It is assumed by many believers that Christmas music has some religious significance, perhaps even a Biblical foundation. And yet the most likely candidate scripture for such a justification, the “heavenly host” of angels that greets the shepherds in the second chapter of the Gospel of Luke, is much less a choral performance than a heraldic announcement. And though religious music, even associated with the incarnation of Jesus, has existed for centuries, our musical traditions with the holiday have arrived through the influence of pagan practices. Wassailing, for example, still carries notes of harvest worship, social inversion, and solstice-cheer that characterized the ancient festivals of Yule and Saturnalia.
Note these verses from the Cornish Wassail:
O Master and Mistress
Sitting down by the fire
While we poor wassail boys
Are traveling the mire.This ancient house
We will kindly salute
It is an old custom
You need not dispute.We hope that your apple trees
Will prosper and bear
And bring forth good cider
When we come next year.We hope that your barley
Will prosper and grow
That you may have plenty
And some to bestow.
Popular religiously-themed Christmas songs were produced in earnest following the Protestant Reformation, including carols by Martin Luther and Charles Wesley. But although religious carols became even more popular up to and throughout the 19th century, the 20th century saw a surge in secular Christmas music, centered initially on the character of Santa Claus. Thanks to the country-western singer Gene Autry, we have “Here Comes Santa Claus” as well as “Rudolph the Red-Nosed Reindeer” in our cultural consciousness, and other popular singers such as Elvis Presley, Brenda Lee, and Mel Torme sang about love, fun, and family, rather than about the birth of a Jewish baby in first-century Judea.

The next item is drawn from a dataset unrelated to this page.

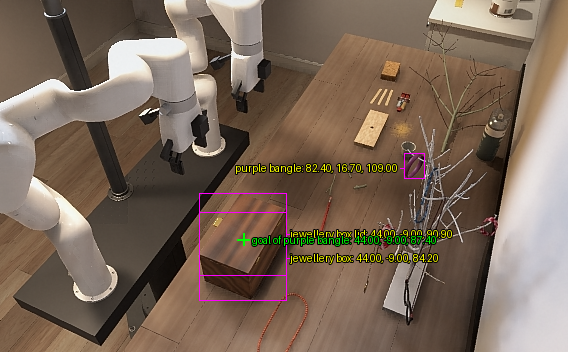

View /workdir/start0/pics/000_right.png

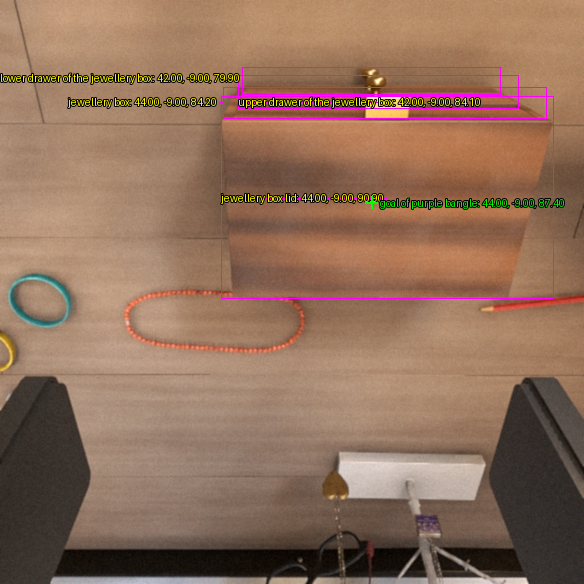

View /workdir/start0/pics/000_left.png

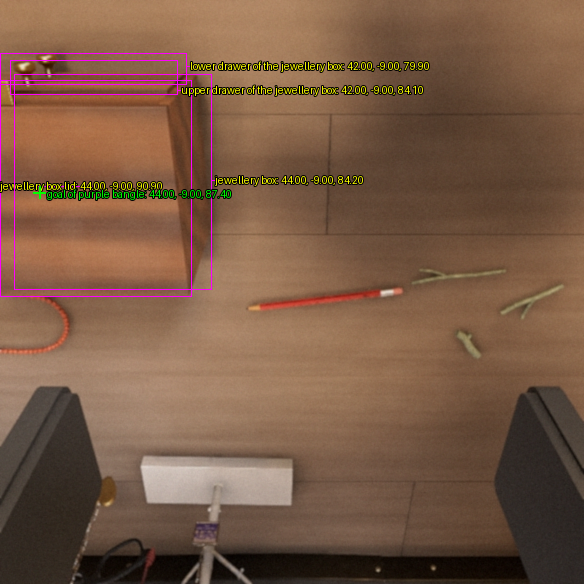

Today’s popular Christmas music is just as much about cashing in on an easily marketable product as it is about celebrating a holiday. Christmas music used to be a communal activity that brought members of a village or town together during the darkest night of the year; now it’s available 24 hours a day on your FM radio, starting at Thanksgiving. At the risk of waxing cynical, I suspect that saturating our senses with Christmas-themed decorations, music, smells, and tastes is the surest way to get Americans to open their pocketbooks and get “in the spirit,” so to speak.
Whether it’s “O Holy Night” or “Here We Come A-Wassailing,” I’d much prefer to have Christmas music limited to Christmas itself, performed live and together by people who enjoy the participation, not just as background noise for people to wrap presents.